The Tudor Society

5 May – Can’t kill him for heresy, let’s try treason…

On this day in Tudor history, 5th May 1543, religious radical, Adam Damplip, also known as George Bucker, was hanged, drawn and quartered in Calais, which was an English territory at the time.

Although it was his heretical preaching that had got him into trouble, he couldn't be executed as a heretic, so he was condemned as a traitor instead - clever, but nasty!

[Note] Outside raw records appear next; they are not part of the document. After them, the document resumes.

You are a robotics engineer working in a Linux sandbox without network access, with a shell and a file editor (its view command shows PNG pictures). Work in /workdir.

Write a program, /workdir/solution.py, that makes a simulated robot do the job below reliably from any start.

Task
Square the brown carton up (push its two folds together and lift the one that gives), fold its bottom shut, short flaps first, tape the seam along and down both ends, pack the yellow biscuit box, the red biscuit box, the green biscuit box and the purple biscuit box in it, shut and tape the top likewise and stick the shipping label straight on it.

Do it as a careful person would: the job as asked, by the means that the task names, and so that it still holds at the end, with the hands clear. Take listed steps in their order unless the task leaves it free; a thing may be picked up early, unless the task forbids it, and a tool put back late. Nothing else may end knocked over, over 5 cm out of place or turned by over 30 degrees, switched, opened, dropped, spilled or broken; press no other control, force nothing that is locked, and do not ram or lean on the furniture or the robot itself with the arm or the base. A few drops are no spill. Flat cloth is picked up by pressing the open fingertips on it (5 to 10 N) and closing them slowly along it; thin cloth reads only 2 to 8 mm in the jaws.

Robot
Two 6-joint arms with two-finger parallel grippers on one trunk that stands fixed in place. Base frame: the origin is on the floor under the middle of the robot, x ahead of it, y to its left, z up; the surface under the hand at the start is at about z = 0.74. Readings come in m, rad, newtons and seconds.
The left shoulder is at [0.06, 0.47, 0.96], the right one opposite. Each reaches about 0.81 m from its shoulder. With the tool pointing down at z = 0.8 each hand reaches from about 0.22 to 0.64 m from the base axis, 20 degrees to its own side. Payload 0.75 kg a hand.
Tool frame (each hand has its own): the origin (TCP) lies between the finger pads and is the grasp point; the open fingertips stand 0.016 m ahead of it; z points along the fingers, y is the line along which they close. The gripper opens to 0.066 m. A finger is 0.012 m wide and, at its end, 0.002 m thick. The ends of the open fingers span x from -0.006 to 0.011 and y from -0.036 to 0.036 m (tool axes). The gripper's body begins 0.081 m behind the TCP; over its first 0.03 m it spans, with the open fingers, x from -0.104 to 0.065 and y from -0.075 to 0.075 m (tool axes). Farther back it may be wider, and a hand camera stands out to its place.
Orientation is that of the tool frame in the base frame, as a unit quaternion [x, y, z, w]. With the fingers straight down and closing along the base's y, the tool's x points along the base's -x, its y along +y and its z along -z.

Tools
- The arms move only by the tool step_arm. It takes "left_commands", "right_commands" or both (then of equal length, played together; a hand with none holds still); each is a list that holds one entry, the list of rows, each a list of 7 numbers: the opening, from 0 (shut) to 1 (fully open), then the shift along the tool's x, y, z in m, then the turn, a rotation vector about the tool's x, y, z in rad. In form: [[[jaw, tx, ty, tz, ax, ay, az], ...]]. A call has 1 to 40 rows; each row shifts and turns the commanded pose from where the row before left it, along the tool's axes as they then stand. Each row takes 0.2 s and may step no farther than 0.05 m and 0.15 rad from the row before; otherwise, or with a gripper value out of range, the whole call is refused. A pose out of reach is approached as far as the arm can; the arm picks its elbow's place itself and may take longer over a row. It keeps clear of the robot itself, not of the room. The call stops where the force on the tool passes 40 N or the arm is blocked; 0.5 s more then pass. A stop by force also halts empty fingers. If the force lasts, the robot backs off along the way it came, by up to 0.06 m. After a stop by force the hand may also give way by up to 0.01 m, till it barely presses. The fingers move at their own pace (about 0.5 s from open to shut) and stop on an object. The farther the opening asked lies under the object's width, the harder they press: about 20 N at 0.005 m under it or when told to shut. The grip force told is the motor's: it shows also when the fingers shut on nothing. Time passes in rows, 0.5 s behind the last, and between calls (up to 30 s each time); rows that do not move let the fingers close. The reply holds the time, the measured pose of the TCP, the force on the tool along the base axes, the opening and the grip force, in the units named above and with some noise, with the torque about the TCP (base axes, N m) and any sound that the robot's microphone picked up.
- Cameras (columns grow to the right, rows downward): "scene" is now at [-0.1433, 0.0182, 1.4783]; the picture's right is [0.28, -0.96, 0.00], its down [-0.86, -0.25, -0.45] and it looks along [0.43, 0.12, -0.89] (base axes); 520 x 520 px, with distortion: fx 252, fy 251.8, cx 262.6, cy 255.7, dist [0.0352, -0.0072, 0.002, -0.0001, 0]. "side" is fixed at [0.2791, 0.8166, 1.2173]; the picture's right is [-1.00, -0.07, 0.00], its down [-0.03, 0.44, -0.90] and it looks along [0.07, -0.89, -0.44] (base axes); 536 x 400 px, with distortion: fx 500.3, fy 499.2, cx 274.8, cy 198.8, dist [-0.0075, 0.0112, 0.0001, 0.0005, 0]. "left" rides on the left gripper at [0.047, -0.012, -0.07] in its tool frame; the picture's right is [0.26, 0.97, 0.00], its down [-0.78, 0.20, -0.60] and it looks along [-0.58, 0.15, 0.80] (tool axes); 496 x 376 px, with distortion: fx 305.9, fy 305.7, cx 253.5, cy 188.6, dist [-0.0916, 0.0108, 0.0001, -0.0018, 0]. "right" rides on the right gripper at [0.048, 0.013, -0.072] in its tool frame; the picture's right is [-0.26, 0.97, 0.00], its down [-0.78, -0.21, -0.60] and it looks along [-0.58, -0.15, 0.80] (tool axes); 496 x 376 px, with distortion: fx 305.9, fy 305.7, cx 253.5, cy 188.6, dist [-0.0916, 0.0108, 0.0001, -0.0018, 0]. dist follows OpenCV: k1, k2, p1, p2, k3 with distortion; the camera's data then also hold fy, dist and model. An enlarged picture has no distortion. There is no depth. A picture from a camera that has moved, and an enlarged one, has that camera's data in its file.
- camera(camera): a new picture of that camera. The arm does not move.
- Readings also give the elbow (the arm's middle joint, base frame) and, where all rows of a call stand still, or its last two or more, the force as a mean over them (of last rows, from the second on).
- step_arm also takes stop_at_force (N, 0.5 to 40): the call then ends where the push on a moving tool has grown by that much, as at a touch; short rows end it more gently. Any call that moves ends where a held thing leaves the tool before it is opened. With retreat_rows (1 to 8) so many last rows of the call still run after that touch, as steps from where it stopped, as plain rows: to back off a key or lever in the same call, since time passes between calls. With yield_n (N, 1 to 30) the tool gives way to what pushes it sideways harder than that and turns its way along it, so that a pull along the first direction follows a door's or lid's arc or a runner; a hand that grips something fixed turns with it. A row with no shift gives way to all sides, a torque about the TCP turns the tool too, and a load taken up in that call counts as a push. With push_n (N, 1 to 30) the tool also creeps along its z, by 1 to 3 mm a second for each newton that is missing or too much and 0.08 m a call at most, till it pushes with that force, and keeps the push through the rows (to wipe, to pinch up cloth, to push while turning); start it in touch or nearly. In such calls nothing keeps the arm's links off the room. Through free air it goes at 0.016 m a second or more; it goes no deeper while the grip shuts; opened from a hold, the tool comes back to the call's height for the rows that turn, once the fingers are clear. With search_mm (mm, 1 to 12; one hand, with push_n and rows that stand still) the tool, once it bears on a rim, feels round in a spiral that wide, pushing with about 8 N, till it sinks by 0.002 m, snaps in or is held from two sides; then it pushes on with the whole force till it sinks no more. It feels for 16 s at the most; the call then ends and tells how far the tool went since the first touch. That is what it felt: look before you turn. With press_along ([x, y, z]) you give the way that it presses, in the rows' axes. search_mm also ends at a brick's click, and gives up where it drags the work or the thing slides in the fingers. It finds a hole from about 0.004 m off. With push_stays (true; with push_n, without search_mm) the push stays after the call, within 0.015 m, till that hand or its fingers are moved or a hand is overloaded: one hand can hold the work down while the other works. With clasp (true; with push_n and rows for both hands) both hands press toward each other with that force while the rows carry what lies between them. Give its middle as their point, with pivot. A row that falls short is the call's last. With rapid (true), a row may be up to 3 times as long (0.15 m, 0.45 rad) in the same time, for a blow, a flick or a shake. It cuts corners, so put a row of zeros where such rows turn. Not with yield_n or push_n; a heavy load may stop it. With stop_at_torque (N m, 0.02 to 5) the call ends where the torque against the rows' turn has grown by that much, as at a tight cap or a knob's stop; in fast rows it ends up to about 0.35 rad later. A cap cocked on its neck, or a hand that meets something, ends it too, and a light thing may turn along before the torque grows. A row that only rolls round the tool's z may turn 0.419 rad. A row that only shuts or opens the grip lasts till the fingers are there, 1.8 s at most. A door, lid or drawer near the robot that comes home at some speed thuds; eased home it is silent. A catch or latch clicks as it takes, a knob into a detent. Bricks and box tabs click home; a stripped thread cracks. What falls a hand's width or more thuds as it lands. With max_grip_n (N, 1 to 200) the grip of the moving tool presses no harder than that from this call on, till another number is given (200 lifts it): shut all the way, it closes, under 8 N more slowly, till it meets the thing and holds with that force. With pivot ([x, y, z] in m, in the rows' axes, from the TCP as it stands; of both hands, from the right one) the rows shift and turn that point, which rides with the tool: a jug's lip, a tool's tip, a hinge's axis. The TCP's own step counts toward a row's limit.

Let me explain more in today's talk.

Also on this day in Tudor history, 5th May 1542, just under three months after the execution of her stepgranddaughter, Queen Catherine Howard, Agnes Tilney, Dowager Duchess of Norfolk, was pardoned and released from the Tower of London. Find out how she ended up in the Tower in last year’s video:

And in 1536, in the lead-up to Queen Anne Boleyn’s execution, there were eight prisoners in the Tower of London – the queen and seven men. Who were they and what was going on. Find out in the 5th May 1536 video:

Also on this day in history:

  • 1535 – Death of Charles Booth, Bishop of Hereford. He was buried in Hereford Cathedral.
  • 1542 – Birth of Thomas Cecil, 1st Earl of Exeter, courtier and soldier, and the eldest son of William Cecil, 1st Baron Burghley, by his first wife Mary Cheke.
  • 1586 – Death of Sir Henry Sidney, courtier and Lord Deputy of Ireland. His body was buried in the Sidney Chapel at Penshurst and his heart in Ludlow, where he lived as President of the Council in the Marches of Wales.
  • 1623 – Death of Philip Rosseter, lutenist, composer and theatre manager.
  • 1625 – Burial of James I (VI of Scotland) in the Henry VII Chapel of Westminster Abbey. He had been King of England for twenty-two years, and was known for uniting the crowns of England and Scotland.

Transcript:

On this day in Tudor history, 5th May 1543, religious radical, Adam Damplip, also known as George Bucker, was hanged, drawn and quartered in Calais, which was an English territory at the time.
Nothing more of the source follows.